Ditambahkannya bahwa melalui pemantauan ZIP, masyarakat menjadi lebih sadar akan tanggung jawab mereka dan bahwa Komisi telah memberi tahu semua lembaga pemerintah yang terlibat dalam pelaksanaan proyek-proyek konstituen mengenai ketersediaannya untuk memantau dan menindaklanjuti pelaksanaan proyek-proyek yang dibiayai tahun ini untuk memastikan adanya ZIP. tidak ada kompromi.

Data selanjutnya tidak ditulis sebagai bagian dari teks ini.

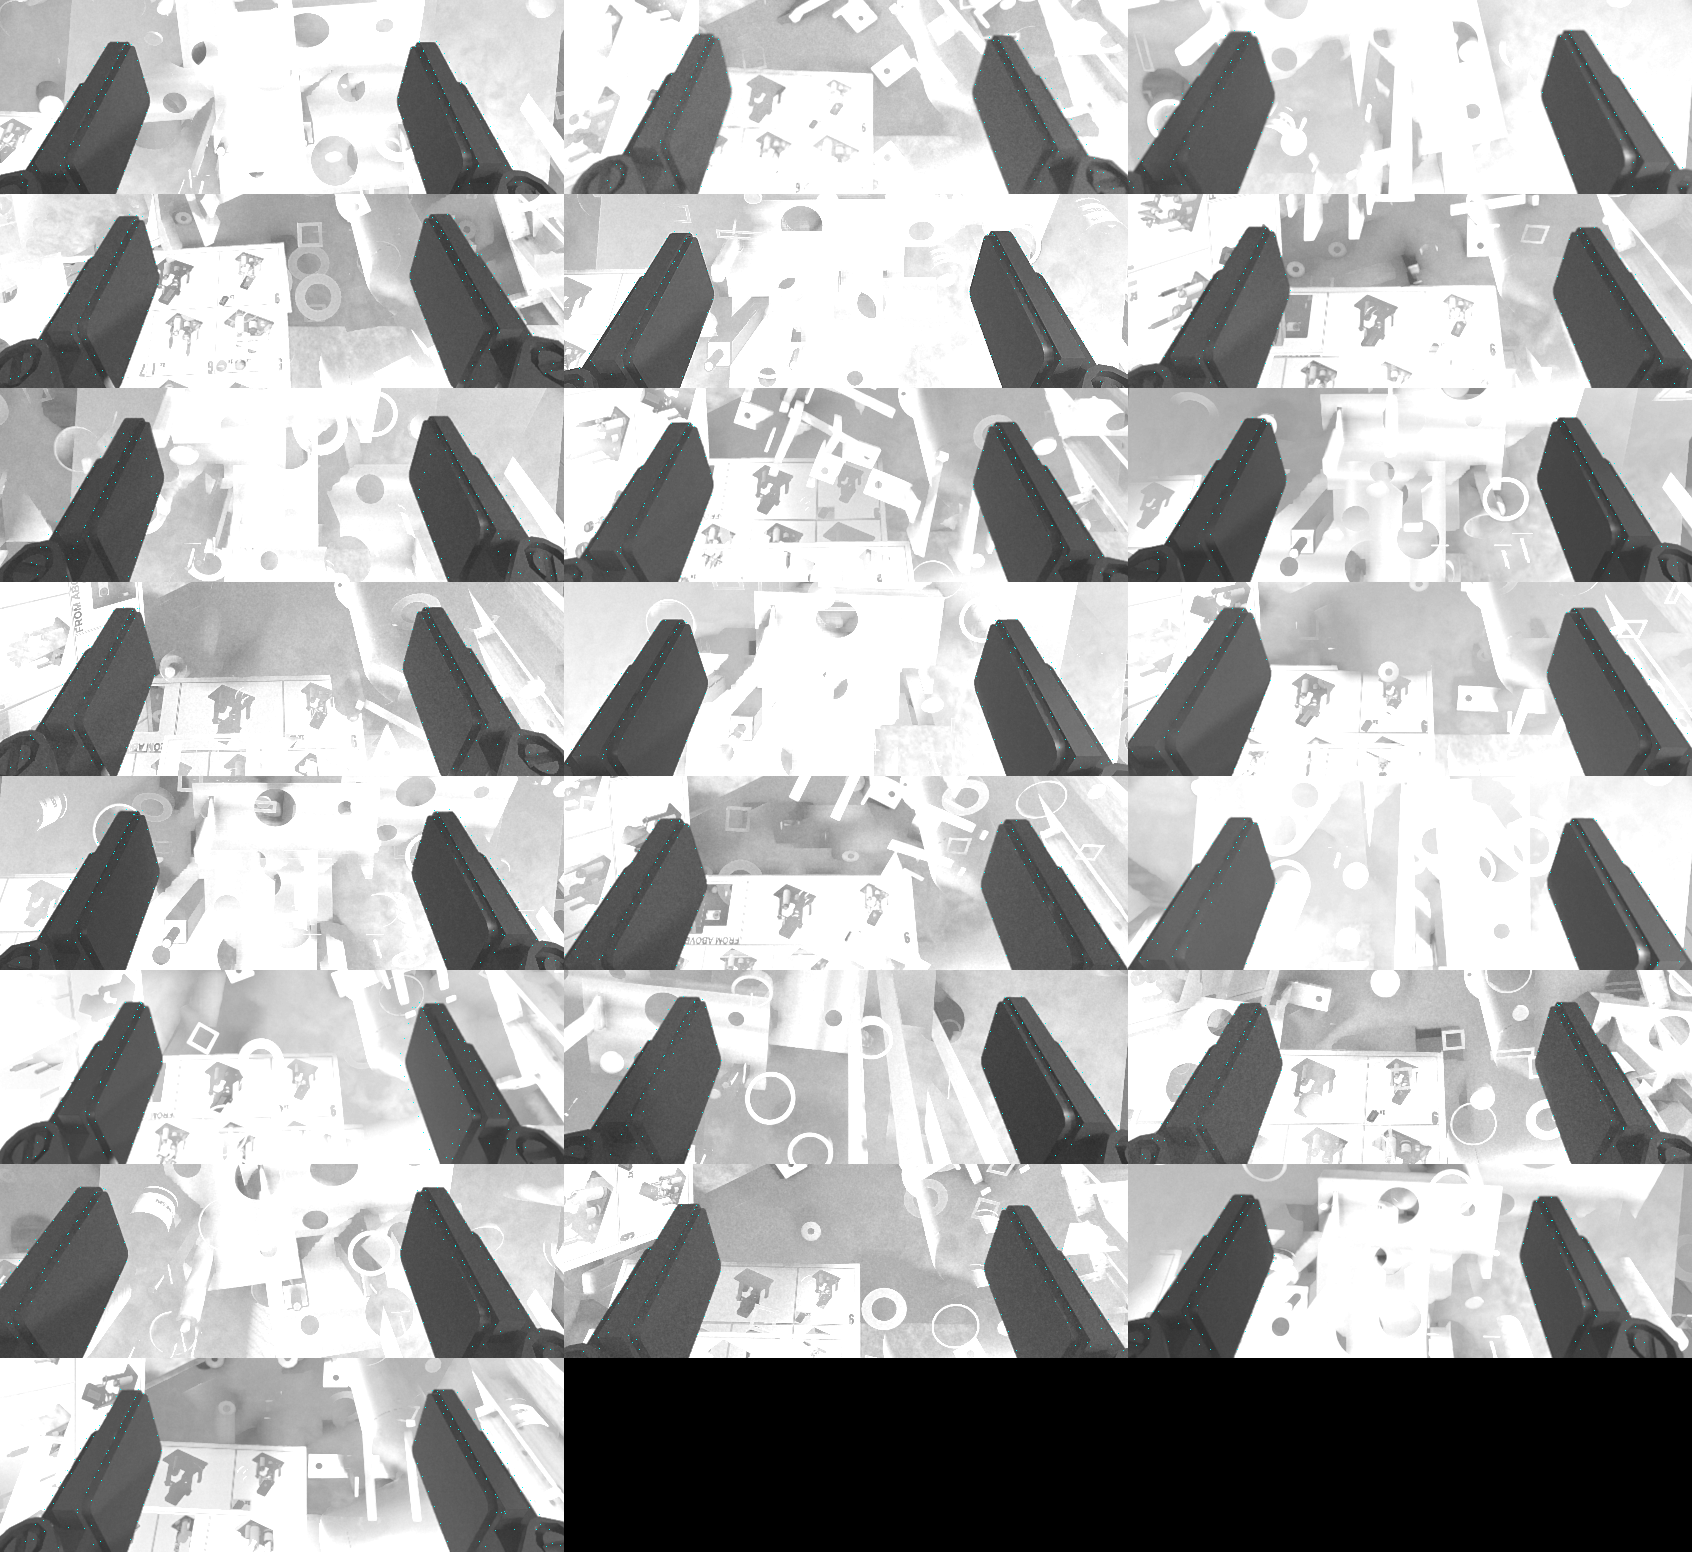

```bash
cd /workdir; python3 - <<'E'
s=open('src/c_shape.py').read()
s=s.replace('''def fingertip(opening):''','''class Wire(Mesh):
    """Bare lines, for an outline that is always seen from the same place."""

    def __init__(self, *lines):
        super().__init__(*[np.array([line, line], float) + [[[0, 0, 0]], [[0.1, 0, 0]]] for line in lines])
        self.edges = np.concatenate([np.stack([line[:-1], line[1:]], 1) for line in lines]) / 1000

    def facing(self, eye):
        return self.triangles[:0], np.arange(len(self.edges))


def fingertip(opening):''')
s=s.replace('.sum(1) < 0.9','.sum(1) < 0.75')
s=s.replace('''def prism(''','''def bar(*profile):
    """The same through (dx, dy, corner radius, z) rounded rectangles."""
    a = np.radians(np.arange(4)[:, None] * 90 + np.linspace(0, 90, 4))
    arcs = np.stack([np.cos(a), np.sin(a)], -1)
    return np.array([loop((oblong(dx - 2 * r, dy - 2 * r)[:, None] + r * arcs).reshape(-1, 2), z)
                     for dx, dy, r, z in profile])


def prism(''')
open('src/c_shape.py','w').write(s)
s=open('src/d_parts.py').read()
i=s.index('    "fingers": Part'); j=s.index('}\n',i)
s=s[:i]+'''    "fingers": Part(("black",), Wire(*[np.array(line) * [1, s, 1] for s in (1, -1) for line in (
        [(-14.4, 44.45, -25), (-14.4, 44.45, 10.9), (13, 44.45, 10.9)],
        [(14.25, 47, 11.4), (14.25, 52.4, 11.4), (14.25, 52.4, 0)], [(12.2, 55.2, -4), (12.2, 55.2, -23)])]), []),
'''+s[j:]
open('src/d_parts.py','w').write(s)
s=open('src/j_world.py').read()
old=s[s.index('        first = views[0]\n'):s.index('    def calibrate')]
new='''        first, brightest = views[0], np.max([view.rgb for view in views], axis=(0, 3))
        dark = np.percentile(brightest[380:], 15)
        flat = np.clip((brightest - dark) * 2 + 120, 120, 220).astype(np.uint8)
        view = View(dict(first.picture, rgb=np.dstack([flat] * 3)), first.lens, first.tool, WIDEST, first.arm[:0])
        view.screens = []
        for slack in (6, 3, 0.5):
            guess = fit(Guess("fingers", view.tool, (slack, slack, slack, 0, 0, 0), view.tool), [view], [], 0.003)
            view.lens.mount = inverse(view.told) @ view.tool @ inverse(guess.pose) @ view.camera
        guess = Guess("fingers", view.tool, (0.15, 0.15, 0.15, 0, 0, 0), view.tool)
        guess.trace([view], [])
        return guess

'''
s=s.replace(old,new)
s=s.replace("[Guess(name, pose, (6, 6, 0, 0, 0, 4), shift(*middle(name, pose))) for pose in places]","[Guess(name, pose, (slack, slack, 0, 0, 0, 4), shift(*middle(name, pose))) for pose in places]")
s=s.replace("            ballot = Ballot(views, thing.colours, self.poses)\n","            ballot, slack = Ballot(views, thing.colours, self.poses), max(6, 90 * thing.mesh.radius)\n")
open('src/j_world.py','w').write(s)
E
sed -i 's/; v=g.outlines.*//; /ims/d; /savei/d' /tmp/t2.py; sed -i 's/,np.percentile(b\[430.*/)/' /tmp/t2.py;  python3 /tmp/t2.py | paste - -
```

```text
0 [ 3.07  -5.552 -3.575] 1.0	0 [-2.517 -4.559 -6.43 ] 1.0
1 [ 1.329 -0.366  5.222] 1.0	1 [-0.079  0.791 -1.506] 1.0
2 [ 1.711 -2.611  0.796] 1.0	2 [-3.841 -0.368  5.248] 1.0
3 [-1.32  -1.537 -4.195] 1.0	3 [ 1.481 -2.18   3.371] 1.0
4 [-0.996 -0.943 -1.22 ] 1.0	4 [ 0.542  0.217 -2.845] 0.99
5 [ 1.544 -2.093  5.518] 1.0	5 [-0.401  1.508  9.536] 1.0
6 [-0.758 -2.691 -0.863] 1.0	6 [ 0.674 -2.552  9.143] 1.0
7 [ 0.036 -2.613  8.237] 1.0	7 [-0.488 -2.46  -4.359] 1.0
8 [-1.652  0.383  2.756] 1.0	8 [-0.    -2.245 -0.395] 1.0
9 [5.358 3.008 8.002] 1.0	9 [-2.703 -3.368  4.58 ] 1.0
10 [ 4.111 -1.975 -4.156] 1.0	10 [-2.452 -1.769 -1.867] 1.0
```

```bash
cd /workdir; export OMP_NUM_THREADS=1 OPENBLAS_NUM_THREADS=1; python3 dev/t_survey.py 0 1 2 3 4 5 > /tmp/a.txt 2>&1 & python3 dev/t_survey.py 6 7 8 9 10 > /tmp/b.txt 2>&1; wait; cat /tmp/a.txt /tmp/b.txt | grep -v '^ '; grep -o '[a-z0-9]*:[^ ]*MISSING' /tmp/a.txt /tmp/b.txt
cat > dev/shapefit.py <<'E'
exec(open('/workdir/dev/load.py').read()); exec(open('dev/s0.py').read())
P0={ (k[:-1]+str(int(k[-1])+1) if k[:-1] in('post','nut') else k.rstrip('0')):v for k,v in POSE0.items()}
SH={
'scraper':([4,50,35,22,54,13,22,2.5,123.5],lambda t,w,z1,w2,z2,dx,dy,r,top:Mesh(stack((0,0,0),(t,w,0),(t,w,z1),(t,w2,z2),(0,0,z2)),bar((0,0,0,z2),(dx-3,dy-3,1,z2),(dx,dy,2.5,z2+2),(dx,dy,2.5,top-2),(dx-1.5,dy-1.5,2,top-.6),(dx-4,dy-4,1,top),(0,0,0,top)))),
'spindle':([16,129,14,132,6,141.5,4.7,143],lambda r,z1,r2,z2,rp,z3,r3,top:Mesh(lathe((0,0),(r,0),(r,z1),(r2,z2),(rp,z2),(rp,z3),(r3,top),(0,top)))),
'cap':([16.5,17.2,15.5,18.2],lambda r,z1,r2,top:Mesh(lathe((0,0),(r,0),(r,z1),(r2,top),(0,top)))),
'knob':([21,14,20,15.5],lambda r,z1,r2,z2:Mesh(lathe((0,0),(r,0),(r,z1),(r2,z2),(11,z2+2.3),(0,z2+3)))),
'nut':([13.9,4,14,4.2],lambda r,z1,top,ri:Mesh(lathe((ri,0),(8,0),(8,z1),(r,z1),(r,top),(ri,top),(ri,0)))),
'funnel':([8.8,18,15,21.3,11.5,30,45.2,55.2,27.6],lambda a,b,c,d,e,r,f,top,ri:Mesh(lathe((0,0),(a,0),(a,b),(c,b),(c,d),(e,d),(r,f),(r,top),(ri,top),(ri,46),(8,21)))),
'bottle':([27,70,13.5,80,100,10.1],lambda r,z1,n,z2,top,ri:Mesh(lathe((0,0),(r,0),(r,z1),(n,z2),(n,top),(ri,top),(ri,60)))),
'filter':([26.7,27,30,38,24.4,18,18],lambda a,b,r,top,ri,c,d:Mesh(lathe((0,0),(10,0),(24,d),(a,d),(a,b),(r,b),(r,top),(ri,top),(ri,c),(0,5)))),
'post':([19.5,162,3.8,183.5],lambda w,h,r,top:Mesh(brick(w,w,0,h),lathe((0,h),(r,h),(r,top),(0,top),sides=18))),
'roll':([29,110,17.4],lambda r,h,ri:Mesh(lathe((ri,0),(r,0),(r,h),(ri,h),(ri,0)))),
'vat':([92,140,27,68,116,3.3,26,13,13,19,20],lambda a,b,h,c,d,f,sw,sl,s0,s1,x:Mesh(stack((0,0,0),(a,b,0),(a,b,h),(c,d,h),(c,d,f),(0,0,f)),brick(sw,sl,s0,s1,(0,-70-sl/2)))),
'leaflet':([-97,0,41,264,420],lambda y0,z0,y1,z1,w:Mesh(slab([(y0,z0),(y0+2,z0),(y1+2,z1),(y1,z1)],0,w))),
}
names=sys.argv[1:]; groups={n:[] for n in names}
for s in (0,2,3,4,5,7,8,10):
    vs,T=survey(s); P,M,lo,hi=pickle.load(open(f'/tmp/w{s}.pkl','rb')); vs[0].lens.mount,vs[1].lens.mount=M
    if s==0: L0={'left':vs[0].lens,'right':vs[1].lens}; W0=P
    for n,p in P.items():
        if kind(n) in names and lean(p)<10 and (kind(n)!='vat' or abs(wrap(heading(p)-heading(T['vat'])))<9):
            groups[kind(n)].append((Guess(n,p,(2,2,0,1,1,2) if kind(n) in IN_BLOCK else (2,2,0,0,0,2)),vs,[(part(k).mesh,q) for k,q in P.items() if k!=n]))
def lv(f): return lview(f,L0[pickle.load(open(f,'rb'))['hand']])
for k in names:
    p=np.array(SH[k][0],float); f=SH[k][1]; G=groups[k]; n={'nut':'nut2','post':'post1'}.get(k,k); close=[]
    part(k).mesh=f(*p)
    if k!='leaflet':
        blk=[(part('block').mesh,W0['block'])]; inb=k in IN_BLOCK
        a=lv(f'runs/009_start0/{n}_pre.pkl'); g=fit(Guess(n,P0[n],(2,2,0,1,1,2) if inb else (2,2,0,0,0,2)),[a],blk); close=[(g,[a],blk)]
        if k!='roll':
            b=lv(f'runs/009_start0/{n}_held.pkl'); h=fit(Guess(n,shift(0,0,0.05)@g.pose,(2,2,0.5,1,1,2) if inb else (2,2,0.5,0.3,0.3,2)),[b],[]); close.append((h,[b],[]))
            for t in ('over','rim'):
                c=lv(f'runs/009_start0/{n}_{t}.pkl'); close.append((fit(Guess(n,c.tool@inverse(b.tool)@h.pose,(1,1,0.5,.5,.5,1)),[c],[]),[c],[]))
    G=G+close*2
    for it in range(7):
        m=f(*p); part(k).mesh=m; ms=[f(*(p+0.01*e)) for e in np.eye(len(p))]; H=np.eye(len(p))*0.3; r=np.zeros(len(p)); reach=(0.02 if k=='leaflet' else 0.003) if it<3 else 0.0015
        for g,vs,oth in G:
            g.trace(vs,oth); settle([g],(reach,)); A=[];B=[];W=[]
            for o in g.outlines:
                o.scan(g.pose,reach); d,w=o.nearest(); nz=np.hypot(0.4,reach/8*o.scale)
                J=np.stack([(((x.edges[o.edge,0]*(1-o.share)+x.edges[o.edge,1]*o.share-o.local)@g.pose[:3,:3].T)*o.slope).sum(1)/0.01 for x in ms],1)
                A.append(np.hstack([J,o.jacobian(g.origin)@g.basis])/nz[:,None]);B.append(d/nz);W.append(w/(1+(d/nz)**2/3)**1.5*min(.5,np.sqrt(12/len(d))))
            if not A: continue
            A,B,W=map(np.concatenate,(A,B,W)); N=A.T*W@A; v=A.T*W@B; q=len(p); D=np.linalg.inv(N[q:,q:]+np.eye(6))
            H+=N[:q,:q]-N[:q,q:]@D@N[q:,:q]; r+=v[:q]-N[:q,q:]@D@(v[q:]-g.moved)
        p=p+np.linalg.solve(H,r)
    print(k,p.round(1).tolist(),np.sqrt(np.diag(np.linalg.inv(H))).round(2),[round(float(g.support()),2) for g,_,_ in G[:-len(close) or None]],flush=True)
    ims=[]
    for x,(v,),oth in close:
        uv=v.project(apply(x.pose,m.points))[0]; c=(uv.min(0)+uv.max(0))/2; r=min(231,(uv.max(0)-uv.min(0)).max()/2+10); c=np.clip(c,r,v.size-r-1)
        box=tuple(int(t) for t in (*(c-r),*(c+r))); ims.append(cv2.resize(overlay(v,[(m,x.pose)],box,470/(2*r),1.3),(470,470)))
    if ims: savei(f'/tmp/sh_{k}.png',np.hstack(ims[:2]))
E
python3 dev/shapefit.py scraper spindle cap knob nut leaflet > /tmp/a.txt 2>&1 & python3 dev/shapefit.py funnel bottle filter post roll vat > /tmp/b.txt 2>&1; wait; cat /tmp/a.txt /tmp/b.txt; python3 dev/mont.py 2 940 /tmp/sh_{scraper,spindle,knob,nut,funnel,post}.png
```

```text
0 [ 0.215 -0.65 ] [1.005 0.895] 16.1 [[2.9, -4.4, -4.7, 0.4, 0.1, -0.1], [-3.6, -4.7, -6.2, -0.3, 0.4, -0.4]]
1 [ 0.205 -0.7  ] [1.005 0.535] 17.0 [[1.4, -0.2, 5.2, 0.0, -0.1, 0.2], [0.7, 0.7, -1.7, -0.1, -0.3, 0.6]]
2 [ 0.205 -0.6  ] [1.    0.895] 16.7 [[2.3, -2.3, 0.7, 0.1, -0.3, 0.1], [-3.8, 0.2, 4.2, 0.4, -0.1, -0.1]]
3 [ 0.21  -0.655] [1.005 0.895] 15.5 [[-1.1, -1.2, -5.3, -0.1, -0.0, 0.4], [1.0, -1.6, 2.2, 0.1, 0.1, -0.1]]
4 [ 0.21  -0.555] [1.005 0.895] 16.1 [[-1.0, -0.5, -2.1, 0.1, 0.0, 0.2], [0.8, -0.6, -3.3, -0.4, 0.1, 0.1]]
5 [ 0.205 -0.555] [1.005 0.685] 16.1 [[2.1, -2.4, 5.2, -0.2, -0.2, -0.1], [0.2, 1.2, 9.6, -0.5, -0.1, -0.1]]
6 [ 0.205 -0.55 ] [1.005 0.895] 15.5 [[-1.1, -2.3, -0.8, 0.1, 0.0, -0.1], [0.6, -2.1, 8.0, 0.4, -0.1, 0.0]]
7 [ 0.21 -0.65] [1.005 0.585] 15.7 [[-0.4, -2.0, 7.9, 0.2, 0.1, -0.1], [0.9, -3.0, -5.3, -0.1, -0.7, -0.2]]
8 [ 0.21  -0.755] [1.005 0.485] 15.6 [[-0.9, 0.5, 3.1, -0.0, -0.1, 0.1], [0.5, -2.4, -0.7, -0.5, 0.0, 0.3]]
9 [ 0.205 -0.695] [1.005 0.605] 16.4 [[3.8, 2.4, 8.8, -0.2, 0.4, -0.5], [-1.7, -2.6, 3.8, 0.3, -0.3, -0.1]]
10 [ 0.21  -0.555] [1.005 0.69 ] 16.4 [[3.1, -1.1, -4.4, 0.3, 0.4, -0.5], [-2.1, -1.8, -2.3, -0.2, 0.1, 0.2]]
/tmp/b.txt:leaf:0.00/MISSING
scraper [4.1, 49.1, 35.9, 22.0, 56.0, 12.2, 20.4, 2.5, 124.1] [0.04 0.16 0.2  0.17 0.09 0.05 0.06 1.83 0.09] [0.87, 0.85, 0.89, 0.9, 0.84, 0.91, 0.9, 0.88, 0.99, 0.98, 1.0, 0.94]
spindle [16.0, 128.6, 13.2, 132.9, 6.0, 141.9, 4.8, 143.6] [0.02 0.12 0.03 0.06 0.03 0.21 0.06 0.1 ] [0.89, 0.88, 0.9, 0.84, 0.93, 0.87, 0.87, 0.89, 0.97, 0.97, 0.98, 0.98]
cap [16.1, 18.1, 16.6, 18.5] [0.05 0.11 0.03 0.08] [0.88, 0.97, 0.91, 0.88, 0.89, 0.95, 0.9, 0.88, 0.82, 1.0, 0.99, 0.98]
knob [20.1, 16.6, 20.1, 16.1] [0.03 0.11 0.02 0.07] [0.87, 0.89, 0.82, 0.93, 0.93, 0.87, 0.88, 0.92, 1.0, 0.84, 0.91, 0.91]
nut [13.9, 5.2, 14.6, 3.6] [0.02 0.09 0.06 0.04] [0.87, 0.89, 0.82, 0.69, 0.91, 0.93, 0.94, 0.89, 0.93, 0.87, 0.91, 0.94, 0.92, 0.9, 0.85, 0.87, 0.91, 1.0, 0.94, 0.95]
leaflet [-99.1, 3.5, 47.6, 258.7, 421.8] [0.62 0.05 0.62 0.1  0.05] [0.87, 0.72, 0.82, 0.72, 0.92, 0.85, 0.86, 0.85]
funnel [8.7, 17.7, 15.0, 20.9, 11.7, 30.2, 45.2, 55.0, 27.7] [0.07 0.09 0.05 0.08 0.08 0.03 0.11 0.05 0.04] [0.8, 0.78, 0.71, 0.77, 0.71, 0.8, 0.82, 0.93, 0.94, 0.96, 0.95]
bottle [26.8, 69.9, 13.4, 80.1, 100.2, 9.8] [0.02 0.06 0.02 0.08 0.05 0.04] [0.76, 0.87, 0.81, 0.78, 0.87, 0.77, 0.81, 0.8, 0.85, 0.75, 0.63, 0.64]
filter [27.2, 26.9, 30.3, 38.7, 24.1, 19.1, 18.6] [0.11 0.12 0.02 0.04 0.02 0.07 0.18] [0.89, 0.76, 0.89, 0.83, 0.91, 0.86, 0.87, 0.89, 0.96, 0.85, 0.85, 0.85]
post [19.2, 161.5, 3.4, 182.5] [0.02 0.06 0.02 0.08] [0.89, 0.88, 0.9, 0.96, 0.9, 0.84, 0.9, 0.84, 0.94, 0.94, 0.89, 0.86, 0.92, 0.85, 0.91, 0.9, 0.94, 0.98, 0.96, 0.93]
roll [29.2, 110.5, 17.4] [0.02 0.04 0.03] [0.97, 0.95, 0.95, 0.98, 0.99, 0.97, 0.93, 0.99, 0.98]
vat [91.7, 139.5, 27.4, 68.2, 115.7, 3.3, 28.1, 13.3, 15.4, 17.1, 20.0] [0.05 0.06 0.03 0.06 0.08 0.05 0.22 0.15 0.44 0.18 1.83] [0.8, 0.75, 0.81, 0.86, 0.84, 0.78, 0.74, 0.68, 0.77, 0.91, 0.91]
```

“Ketika kami mulai memantau proyek-proyek di daerah pemilihan, persentase penyelesaian proyek berada di bawah rata-rata – 43 persen, namun sekarang kami telah menyelesaikan tahap ke-6, persentase penyelesaian proyek adalah 86 persen, yang menunjukkan bahwa ada kemajuan. Keluar dan mengikuti proyek-proyek bersama organisasi masyarakat sipil dan media sosial telah mendorong masyarakat untuk menuntut akuntabilitas dari para pemimpin mereka, dan itulah yang kami inginkan.”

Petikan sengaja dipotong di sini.